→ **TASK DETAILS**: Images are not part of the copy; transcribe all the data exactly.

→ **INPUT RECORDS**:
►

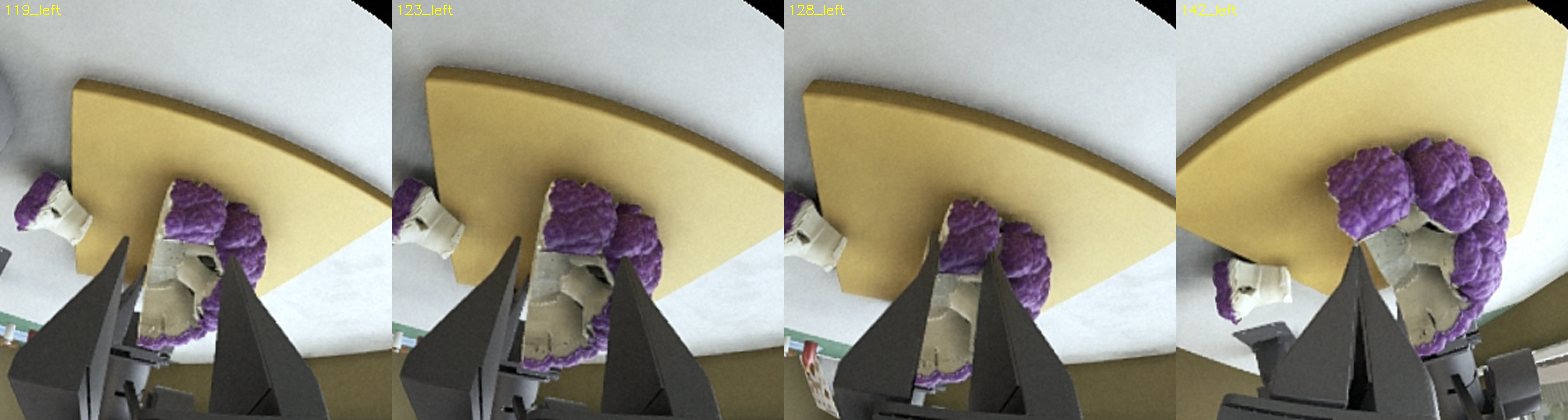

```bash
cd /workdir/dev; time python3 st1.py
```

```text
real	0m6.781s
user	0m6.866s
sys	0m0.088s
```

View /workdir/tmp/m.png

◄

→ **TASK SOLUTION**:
```bash
cd /workdir/dev; time python3 st1.py
```

```text
real	0m6.781s
user	0m6.866s
sys	0m0.088s
```

View /workdir/tmp/m.png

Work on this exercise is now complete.